Pelatihan Pendamping dan Fasilitator Komunitas Basis Mahasiswa (KBM) Kevikepan Toraja

Tanggal 26-31 Mei 2010 yang lalu, Asrama Frateran CMM Ge’tengan menjadi saksi peletakan dasar “Gerakan Basis berbasis Budaya” melalui pelatihan Pendamping dan Fasilitator KBM untuk 29 peserta (dari target 36) dari berbagai kampus Perguruan Tinggi.

Pelatihan yang sebenarnya lebih tepat disebut “kaderisasi” itu membantu peserta untuk meruntuhkan berbagai mental-block mereka, membangkitkan kesadaran budaya, membangun spiritualitas kader katolik sebagai garam (siap-sedia, rela, rendah hati) dan terang (percaya-diri dan berani tampil ke depan untuk memelopori/memimpin saat dibutuhkan) dan berbagai bekal lain.
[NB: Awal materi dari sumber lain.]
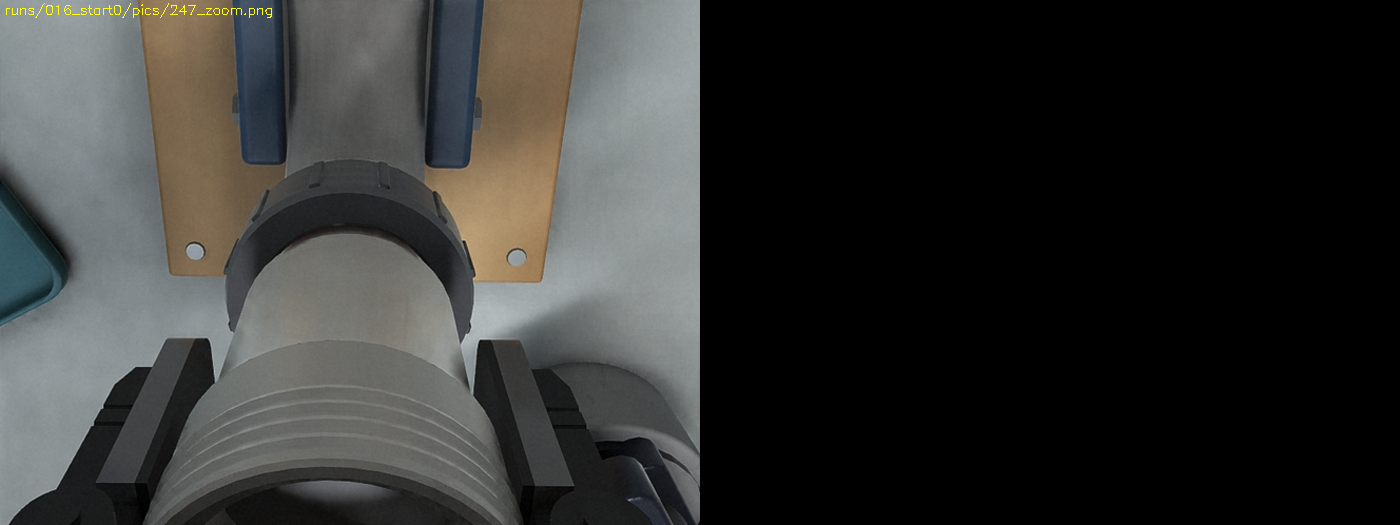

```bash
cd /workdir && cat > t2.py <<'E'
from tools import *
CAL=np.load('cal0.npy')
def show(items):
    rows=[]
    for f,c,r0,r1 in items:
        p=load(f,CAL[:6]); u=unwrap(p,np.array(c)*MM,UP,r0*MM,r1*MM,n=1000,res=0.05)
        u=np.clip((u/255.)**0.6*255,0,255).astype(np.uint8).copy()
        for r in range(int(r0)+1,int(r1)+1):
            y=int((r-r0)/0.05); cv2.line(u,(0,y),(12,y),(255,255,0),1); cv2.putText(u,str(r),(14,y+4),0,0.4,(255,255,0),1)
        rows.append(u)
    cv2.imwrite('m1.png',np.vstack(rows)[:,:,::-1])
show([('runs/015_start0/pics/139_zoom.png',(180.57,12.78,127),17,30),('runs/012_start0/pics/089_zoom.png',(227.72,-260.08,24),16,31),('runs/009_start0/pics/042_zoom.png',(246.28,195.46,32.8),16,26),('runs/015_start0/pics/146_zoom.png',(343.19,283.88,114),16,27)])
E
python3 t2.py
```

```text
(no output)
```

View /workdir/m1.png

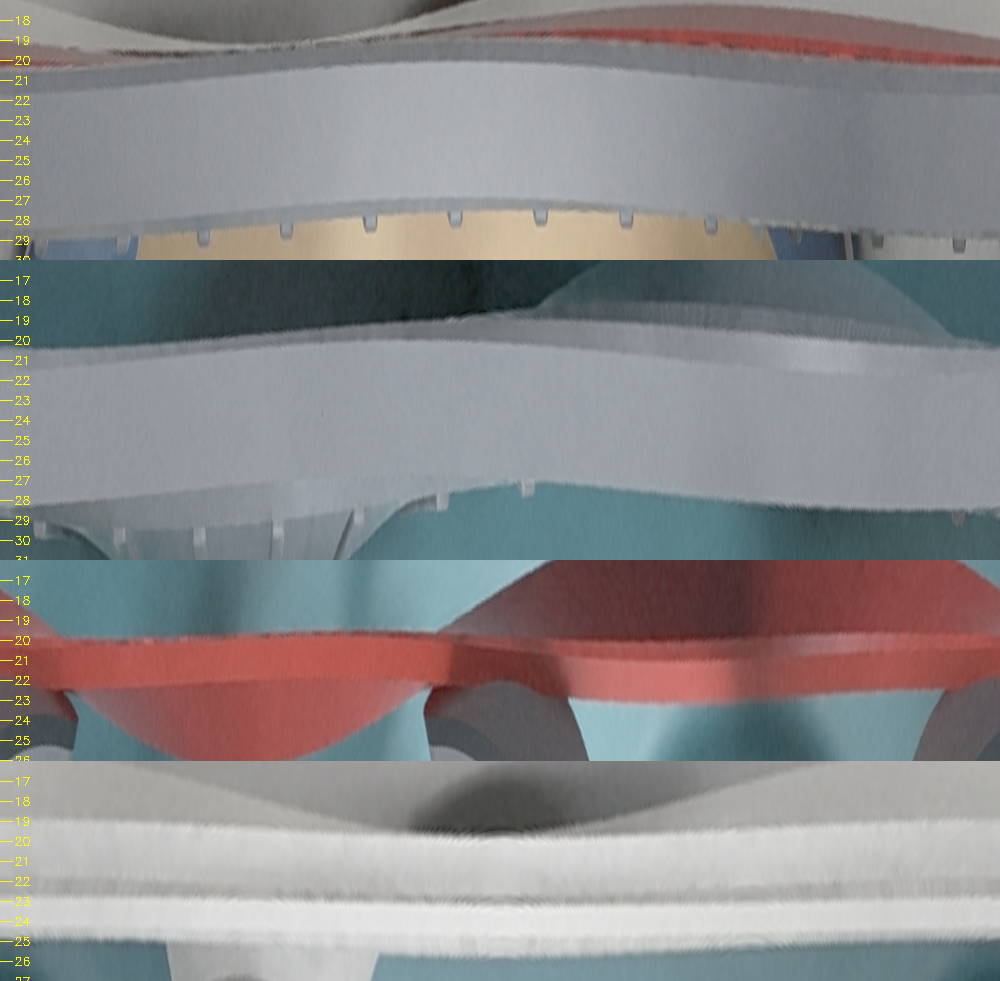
Program yang merupakan kerjasama Komisi Kateketik KWI – Bimas Katolik ini dibuka oleh Vikep Toraja, P.Frans Arring Pr, dan ditutup oleh Moderator Mahasiswa Katolik Kevikepan Toraja, P.Barto Pararak Pr.

Gerakan Basis

SAGKI (Sidang Agung Gereja Katolik Indonesia) 2005 menetapkan Komunitas Basis sebagai Strategi Hidup Menggereja Abad ke-21. Sejak itu KBG ‘disosialisasikan’ dan dilokakaryakan di mana-mana. Tetapi nampaknya masih tetap tinggal di atas kertas, belum menjadi ‘gerakan’ atau aksi yang membawa perubahan nyata. Konon, dalam pantauan Komisi Kateketik KWI, barulah Keuskupan Pangkalpinang yang benar-benar sudah menerapkan strategi ini di lapangan.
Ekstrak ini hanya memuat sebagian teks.